Doing a quick search, it seems that the majority of drowning and/or asphyxiation images (at least, the ones tagged as such) are not tagged as snuff.

Updated by anonymous

Tynach said:
So THAT'S why I'm into asphyxiation - I was already into programming!

:V

except that you can drown in fluids other than water (cum, urine, slime/goo, etc.), so it wouldn't fit all drowning pictures. However, in all drowning pictures, the subject is indeed left without oxygen - so would imply asphyxiation (for the purposes of our use of the word as a tag).

Yeah there's a surprising amount of those, actually.

I always thought 'snuff' was reserved for when a character actually dies, and is pictured as dead (or in the process of dying, in a way that it's too late for them to be saved) in the image. However, I know that people who like snuff would probably also like images that imply 'immanent' snuff.

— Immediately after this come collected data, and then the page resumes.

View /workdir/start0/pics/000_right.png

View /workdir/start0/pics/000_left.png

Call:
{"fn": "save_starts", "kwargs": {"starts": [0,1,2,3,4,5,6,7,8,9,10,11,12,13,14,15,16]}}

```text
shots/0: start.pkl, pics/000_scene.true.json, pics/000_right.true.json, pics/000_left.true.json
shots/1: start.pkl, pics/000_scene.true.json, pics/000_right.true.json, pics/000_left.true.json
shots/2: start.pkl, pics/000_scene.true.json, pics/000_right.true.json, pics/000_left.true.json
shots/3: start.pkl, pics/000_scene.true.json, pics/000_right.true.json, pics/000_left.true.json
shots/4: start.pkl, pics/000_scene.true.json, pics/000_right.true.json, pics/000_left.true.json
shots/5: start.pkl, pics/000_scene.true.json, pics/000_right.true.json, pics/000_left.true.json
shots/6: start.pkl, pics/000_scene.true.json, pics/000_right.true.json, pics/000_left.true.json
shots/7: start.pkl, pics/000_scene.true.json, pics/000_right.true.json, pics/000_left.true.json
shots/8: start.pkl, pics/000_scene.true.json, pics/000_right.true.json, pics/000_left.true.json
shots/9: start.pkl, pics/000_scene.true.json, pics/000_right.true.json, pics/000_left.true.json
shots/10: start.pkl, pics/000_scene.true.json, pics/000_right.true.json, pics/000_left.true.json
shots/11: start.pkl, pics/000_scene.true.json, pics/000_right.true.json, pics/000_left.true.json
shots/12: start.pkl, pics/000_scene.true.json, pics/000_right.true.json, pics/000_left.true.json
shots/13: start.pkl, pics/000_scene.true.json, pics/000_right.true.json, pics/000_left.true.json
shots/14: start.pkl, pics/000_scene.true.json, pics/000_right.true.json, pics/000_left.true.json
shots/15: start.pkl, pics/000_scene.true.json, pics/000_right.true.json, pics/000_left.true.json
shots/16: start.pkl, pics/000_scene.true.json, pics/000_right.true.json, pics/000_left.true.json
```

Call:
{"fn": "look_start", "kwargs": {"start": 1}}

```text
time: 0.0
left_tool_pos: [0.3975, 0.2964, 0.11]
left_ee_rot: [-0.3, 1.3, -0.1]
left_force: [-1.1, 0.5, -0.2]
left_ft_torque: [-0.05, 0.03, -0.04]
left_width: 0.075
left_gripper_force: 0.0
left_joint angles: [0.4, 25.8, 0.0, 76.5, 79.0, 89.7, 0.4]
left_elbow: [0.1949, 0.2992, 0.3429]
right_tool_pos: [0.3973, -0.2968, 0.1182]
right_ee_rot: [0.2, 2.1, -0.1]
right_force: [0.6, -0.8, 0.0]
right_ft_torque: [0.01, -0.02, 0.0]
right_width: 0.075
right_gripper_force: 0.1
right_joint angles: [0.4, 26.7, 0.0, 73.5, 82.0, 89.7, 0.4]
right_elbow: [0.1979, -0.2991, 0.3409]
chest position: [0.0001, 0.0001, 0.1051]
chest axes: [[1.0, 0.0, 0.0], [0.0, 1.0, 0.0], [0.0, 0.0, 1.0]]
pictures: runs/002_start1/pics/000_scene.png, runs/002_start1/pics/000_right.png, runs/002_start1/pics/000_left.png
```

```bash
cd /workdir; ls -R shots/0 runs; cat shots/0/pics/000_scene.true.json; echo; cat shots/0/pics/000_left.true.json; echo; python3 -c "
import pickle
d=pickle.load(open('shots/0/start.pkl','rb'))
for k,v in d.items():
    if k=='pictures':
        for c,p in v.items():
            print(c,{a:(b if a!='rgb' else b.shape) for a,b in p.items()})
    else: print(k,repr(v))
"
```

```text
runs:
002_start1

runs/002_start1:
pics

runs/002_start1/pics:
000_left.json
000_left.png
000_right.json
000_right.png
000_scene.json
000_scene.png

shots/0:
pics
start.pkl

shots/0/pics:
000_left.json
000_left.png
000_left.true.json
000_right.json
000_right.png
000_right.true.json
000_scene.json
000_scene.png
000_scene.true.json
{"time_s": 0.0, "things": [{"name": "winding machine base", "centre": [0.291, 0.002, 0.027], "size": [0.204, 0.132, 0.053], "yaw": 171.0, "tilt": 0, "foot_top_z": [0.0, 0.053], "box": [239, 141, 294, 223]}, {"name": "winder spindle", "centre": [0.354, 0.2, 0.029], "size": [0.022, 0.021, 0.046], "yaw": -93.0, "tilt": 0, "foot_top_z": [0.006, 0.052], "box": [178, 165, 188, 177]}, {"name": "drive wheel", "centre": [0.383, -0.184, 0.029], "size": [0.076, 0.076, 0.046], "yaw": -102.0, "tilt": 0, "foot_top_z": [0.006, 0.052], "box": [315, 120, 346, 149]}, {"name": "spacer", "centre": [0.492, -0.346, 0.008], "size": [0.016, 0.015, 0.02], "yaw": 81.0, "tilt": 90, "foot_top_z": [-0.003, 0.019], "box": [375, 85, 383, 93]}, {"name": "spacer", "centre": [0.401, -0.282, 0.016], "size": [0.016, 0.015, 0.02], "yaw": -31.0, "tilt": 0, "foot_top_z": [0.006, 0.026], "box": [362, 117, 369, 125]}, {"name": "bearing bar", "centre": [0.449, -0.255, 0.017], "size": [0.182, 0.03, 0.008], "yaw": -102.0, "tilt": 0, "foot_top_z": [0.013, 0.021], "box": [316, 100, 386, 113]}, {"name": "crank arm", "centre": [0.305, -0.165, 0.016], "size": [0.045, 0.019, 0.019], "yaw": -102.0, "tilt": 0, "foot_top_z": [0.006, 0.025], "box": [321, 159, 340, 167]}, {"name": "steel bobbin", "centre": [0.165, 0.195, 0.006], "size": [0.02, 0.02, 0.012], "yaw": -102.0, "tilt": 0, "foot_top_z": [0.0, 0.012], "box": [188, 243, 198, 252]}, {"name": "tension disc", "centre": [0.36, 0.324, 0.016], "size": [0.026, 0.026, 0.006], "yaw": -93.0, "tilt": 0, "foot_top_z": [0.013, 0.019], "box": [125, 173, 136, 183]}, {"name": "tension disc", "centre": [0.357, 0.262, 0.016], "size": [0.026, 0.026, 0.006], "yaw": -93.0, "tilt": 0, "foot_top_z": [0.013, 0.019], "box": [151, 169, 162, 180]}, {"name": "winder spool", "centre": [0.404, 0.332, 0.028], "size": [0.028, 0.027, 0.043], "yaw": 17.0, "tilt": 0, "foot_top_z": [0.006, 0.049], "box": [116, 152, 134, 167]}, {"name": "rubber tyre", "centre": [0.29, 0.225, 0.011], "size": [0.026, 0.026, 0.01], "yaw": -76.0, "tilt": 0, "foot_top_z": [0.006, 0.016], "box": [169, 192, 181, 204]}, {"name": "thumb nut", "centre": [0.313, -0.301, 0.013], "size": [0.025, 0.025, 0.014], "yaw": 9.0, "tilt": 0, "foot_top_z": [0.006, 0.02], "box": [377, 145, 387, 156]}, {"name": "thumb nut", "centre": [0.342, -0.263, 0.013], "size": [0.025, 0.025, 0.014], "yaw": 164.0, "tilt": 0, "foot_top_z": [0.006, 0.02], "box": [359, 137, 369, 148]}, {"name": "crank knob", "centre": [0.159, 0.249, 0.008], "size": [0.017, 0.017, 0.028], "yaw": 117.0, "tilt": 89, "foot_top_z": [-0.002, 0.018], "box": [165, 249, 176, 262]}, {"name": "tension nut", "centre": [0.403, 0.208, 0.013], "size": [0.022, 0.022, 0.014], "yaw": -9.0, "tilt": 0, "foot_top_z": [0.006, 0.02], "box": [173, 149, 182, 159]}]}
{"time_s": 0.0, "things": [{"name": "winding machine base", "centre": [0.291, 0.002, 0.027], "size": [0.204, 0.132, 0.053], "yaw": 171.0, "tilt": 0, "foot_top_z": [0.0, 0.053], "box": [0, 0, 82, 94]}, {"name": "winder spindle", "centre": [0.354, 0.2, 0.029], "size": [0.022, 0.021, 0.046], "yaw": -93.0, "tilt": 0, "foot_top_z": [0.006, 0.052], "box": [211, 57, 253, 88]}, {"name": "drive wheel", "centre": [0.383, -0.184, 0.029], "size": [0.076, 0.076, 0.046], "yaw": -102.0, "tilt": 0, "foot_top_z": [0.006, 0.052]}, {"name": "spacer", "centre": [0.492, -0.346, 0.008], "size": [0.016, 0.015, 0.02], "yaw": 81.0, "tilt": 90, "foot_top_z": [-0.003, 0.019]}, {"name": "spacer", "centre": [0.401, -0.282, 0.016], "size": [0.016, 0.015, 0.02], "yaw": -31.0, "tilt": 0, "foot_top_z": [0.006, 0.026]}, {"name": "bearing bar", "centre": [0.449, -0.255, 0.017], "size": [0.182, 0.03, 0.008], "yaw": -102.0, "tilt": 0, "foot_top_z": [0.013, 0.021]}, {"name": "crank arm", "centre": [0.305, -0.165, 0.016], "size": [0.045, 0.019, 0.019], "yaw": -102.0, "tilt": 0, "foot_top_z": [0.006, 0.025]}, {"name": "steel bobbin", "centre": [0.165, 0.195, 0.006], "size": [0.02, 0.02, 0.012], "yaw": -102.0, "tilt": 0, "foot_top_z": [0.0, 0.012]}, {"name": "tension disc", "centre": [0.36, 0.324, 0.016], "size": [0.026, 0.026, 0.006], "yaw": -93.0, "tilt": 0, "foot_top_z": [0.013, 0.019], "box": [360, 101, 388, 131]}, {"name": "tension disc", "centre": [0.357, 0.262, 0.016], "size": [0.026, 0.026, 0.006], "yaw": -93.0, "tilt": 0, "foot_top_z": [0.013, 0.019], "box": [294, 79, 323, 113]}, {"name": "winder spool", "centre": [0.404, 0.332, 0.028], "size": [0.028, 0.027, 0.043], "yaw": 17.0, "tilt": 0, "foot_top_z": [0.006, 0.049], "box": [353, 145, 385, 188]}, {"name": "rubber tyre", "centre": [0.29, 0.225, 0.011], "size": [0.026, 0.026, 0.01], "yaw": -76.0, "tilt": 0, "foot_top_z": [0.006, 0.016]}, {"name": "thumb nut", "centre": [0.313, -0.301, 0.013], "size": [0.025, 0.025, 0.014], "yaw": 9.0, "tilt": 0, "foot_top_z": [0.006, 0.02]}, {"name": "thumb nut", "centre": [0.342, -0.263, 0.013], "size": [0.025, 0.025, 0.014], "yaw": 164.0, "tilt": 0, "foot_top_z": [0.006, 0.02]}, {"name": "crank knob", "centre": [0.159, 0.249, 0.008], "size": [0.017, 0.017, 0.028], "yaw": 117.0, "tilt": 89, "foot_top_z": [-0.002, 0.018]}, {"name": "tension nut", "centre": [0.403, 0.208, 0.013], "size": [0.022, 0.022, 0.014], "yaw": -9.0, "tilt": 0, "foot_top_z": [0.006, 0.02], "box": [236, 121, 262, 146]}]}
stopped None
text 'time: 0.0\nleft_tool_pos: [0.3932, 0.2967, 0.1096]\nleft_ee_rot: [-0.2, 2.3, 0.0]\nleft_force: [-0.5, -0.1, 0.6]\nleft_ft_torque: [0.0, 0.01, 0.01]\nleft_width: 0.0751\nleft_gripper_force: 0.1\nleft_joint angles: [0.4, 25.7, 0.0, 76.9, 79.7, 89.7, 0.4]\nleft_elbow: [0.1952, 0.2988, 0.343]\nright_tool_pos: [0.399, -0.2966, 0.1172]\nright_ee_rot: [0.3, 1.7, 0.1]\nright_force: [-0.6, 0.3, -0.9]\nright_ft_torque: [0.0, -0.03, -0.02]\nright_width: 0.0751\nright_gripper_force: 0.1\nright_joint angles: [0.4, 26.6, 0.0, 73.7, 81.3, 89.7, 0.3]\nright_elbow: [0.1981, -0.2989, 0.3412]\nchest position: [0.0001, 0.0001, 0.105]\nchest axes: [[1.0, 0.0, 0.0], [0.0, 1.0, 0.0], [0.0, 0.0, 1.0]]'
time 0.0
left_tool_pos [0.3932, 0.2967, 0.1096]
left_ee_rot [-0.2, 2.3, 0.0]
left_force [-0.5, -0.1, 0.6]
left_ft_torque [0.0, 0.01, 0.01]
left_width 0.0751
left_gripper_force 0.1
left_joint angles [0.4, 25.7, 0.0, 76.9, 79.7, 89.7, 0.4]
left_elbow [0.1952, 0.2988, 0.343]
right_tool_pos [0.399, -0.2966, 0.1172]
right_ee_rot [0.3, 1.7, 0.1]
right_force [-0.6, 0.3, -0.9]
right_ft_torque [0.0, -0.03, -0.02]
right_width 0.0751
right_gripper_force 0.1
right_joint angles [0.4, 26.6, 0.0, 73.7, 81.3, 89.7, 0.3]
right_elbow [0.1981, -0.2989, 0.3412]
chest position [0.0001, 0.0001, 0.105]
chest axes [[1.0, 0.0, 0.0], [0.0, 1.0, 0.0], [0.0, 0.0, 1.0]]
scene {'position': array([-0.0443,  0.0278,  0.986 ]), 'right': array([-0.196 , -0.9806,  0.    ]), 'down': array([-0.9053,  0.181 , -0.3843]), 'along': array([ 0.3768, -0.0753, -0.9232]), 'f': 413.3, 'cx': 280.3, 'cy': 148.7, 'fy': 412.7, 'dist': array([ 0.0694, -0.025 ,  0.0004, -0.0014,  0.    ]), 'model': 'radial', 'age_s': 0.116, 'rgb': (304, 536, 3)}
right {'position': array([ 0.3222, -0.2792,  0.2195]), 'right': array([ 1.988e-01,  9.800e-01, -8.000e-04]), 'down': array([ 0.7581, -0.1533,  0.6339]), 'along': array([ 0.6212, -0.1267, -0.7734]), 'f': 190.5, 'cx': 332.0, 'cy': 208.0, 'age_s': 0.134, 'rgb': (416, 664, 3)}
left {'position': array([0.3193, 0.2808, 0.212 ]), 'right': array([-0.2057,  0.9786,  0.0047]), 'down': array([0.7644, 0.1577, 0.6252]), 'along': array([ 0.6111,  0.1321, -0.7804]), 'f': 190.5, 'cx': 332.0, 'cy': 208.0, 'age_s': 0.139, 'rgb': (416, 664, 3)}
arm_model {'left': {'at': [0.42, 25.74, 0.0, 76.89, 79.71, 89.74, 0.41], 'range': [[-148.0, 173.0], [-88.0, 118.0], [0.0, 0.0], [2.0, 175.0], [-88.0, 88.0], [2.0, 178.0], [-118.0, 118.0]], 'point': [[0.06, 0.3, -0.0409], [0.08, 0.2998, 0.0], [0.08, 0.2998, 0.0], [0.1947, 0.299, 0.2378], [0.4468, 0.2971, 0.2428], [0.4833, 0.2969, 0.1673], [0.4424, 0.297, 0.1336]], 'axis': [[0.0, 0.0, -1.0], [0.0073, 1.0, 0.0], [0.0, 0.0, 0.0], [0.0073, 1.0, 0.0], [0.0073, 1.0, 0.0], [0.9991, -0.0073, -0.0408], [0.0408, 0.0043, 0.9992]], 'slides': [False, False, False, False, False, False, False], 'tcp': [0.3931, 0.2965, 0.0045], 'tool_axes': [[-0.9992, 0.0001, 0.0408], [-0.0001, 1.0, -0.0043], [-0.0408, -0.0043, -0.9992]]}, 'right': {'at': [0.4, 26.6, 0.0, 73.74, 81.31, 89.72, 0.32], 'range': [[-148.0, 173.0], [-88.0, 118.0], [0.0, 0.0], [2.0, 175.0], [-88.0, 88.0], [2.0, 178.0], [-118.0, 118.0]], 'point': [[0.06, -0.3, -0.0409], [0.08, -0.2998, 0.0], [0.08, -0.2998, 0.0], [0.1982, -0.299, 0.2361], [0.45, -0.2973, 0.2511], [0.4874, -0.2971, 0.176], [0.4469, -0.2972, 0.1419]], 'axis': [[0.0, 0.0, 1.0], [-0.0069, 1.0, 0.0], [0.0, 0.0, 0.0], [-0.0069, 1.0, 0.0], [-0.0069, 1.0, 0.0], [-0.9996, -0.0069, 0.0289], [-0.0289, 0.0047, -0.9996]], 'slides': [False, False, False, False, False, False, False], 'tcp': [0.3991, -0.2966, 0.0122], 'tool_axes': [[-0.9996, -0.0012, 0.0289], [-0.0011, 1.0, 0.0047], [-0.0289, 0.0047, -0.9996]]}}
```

I suppose some breathplay and asphyxiation images would have snuff, but far from all of them. I don't think it's appropriate for 'snuff' to be implied from asphyxiation, since death is only one possible scenario of asphyxiation - even if it's non-consensual.

Besides that, if this (breathplay → asphyxiation) does become an official tag implication, having 'asphyxiation → snuff' would mean that all breathplay pictures become tagged as 'snuff' - which is VERY far from true, since most (or all) depict consent of some form, and usually not actual death.

Doing a quick search, it seems that the majority of drowning and/or asphyxiation images (at least, the ones tagged as such) are not tagged as snuff.

Oh no an implication definitely wouldn't work, and I wouldn't suggest that. The tags just overlap enough to be worth mentioning (more in a "tag cleanup" sense).

Updated by anonymous

parasprite said:
Oh no an implication definitely wouldn't work, and I wouldn't suggest that. The tags just overlap enough to be worth mentioning (more in a "tag cleanup" sense).

Ah, gotcha. What are the tag guidelines for snuff anyway? The wiki page gives a different description than I've heard in the past; usually I think of 'guro' when I think of extreme torture/pain, and snuff if it has death.

Updated by anonymous

Tynach said:
Ah, gotcha. What are the tag guidelines for snuff anyway? The wiki page gives a different description than I've heard in the past; usually I think of 'guro' when I think of extreme torture/pain, and snuff if it has death.

There isn't really a whole lot at this point. I had written the wiki a while back while organizing the blood/gore/death-related tags and based it mostly off of what it was being used for at the time.

Considered creepy and weird even among the Furry fandom, "snuff" images and animations depict characters being killed (usually murdered) in such a way as to bring fans of the concept sexual pleasure. (source]

This was what it was before I touched it, which didn't seem like a particularly clear definition based on what it was being used for, so I rewrote it.

'guro'

This is probably where I would stick that too, however guro was aliased to gore, which isn't exactly the same thing. I'd almost think an implication from guro -> gore and guro -> snuff might almost work, but there are probably cases where it wouldn't (also I'm not really sure how I feel about bringing guro back since it's meaning overlaps with gore so much).